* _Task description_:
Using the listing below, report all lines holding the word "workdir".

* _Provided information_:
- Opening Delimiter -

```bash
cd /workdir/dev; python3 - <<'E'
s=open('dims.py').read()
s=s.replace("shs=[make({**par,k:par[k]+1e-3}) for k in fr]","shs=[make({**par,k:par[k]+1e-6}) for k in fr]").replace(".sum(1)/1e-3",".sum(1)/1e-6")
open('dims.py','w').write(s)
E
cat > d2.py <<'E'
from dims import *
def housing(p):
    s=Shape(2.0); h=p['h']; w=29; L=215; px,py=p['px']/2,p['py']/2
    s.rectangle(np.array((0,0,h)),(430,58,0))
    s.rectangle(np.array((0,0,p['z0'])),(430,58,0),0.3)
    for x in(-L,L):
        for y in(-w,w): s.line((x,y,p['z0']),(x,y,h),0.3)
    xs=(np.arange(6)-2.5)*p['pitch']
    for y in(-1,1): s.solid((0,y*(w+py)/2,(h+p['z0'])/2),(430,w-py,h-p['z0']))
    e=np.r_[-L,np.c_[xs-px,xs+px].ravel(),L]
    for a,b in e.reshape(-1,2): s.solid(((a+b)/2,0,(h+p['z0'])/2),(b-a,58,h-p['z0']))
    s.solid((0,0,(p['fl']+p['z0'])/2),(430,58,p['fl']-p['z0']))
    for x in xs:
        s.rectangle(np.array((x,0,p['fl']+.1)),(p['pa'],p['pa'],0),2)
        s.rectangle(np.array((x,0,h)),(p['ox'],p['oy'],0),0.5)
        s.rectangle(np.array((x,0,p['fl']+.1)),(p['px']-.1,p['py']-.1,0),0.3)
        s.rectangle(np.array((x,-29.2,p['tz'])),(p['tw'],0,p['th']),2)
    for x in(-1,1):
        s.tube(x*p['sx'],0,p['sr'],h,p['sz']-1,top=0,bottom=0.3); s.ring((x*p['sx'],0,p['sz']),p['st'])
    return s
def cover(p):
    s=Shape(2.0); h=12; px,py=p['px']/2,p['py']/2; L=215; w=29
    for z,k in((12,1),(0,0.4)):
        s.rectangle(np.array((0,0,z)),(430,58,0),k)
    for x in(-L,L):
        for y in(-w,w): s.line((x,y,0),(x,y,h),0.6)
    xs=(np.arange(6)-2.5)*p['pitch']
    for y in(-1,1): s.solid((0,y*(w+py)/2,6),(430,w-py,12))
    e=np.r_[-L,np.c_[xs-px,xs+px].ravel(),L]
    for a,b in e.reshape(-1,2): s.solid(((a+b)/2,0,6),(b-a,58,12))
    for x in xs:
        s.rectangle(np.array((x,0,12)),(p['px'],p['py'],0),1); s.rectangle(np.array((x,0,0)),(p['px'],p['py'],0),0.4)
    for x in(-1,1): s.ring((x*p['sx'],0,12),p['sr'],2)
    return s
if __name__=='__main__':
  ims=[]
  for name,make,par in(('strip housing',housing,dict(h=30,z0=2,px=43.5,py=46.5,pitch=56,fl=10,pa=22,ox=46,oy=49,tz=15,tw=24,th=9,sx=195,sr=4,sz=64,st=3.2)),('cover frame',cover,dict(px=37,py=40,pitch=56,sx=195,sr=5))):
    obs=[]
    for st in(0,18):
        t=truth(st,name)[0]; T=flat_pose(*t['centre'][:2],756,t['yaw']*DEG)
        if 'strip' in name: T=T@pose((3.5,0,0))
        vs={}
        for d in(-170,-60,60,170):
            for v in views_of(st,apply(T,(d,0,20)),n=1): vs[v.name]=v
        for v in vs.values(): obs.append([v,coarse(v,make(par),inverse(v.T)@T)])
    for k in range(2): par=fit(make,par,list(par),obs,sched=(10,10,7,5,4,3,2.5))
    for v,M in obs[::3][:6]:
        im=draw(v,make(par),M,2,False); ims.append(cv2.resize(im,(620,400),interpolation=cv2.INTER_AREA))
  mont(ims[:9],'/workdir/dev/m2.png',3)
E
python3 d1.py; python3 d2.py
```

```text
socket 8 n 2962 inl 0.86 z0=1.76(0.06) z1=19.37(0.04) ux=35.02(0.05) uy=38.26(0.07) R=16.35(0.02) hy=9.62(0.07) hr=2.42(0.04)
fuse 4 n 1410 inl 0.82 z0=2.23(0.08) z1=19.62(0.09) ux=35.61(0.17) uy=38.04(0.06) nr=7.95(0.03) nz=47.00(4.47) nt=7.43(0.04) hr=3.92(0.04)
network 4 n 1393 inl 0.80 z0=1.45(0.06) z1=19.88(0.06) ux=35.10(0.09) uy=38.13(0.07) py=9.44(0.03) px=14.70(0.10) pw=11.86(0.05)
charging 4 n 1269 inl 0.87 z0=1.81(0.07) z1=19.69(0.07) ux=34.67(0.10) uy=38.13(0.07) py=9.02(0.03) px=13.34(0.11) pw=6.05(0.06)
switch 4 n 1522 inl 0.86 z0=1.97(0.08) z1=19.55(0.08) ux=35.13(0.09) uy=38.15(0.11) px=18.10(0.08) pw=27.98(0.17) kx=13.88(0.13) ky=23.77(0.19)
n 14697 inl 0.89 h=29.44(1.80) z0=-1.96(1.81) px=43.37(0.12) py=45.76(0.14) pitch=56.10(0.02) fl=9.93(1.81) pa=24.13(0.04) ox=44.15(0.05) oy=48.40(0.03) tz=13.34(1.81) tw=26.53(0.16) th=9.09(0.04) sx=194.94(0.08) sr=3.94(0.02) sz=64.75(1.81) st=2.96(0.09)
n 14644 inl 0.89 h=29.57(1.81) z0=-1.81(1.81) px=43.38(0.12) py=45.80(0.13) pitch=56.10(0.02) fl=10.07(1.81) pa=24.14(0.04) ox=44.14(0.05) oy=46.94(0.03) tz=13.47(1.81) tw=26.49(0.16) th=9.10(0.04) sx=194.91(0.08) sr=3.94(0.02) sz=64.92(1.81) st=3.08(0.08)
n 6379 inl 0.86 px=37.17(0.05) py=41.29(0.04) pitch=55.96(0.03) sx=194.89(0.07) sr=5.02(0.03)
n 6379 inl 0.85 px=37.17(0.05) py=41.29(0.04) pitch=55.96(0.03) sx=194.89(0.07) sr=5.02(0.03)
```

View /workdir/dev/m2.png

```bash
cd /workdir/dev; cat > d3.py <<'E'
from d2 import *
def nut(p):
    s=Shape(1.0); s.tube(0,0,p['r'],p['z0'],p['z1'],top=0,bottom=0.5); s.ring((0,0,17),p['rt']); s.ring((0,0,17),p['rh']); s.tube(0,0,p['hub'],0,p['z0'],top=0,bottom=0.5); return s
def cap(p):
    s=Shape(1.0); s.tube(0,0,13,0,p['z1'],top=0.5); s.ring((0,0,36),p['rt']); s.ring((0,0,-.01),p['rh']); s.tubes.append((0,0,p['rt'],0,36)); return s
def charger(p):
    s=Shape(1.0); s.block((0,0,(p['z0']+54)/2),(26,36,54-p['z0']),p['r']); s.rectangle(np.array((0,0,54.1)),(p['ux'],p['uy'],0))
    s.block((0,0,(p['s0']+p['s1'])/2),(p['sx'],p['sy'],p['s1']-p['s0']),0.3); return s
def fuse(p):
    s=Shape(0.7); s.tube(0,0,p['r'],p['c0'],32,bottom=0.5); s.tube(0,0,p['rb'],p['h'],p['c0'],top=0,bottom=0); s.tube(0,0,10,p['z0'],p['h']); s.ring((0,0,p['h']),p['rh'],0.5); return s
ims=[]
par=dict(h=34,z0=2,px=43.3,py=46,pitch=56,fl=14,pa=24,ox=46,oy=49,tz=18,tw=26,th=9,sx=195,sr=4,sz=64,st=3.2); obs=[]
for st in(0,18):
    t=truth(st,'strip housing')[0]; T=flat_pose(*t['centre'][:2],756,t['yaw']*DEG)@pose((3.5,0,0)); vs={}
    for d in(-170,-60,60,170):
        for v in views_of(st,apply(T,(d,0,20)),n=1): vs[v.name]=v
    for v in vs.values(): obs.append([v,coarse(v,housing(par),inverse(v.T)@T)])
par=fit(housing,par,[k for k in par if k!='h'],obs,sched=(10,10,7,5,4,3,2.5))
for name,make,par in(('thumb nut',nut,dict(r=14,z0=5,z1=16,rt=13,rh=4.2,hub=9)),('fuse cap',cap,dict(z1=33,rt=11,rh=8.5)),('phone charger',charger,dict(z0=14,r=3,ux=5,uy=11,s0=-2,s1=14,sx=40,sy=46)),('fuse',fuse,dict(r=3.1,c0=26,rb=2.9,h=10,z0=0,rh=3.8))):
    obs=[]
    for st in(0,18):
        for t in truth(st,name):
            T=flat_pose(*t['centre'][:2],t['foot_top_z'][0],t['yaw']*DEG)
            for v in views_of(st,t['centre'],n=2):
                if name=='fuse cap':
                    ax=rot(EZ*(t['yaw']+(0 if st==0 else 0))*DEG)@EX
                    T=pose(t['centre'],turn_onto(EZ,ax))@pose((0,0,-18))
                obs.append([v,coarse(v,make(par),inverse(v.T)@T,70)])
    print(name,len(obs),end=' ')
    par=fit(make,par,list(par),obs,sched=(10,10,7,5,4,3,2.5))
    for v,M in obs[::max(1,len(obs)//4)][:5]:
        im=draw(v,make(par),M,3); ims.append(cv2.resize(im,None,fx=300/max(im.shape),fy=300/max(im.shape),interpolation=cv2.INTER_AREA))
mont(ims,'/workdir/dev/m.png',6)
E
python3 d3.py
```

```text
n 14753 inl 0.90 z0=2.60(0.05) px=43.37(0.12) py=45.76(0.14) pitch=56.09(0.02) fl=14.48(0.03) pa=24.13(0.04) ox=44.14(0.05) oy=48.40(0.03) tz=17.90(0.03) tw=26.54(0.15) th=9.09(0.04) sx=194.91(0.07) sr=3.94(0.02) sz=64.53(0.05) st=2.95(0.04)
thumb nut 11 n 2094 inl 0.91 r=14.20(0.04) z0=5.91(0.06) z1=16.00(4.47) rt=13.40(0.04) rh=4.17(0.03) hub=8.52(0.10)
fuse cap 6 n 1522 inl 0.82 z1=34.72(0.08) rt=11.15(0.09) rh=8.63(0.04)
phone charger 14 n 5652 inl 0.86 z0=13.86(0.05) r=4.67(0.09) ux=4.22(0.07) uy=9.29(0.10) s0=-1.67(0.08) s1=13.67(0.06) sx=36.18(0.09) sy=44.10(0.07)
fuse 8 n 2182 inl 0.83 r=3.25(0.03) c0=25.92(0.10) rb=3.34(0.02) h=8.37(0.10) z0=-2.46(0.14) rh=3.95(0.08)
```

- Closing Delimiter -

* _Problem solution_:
cd /workdir/dev; python3 - <<'E'
  mont(ims[:9],'/workdir/dev/m2.png',3)
View /workdir/dev/m2.png
cd /workdir/dev; cat > d3.py <<'E'
mont(ims,'/workdir/dev/m.png',6)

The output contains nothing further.